The Consolidated Data Report helped to highlight success in three areas of recent focus: possession of controlled substance, possession of alcoholic beverage and bomb threats. Each of these areas have seen the number of occurrences drop to the lowest rate in at least five years. In the area of possession of controlled substance, there were 29 fewer incidents last year than there were just four years ago. The number of incidents in this area has decreased yearly since the 2008-2009 school year.

Deputy Superintendent Mike Webb oversees the Safety and Security Department and the Support and Prevention Department. “We believe that UCPS has been successful in reducing the criminal and/or violent behaviors associated with these acts on our campuses through our work with our law enforcement partners, our school level administrators, our counselors and our teachers,” Dr. Webb said. “It takes a concerted effort by all involved to ensure our campuses remain safe and secure for our students and staff.”

Union County Public Schools uses the information provided by the yearly Consolidated Data Report on school crime and violence to help sharpen its focus on challenging issues, as well as aid in the development of proactive solutions. Two additional areas of focus over the last three school years have been assault resulting in serious injury and sexual assault. Based on the results reported by the North Carolina Department of Public Instruction, UCPS has reduced the number of these acts committed in the schools, even as the school system has experienced continued growth in the student population each year.

The two areas with the highest number of acts occurring continue to be possession of a controlled substance and possession of a weapon. Weapons involve a wide number of items including air pistols, razor blades and knives. The most common weapon reported in Union County Public Schools is a knife.

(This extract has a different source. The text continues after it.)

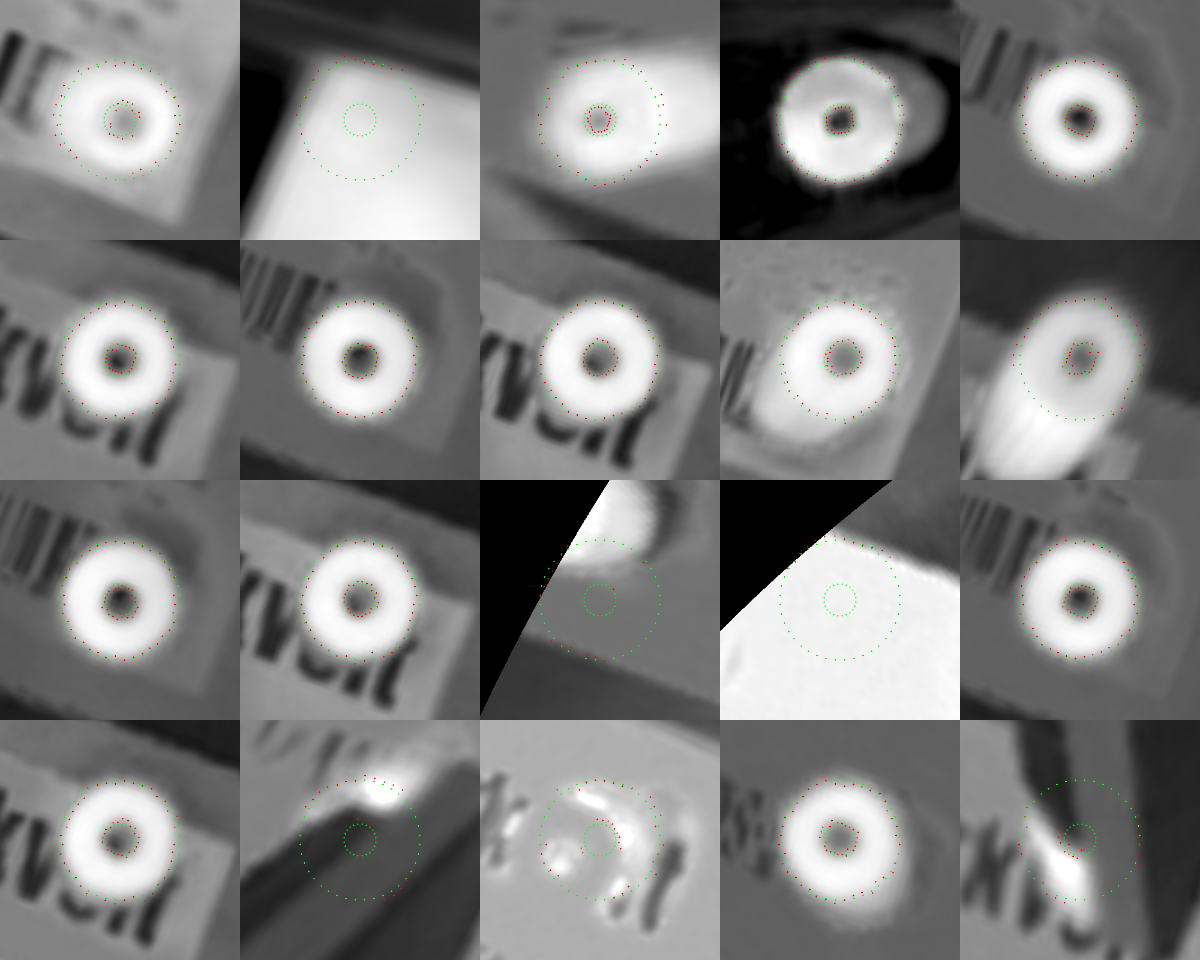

The state definition of a knife is broad and includes small pocket knives, a tool often found in rural areas.

The 2011-12 Consolidated Data Report results show that the efforts of UCPS students, parents, staff, administrators, School Resource Officers, law enforcement partners, and community agencies are making a difference in reducing the numbers of incidents of reportable offenses.

Keeping the schools safe is a job that is never done. “We will be diligent to provide for the safety and security of our students and staff,” stated UCPS Superintendent Dr. Mary Ellis. “In the Union County Public Schools system, their safety is our foremost concern.”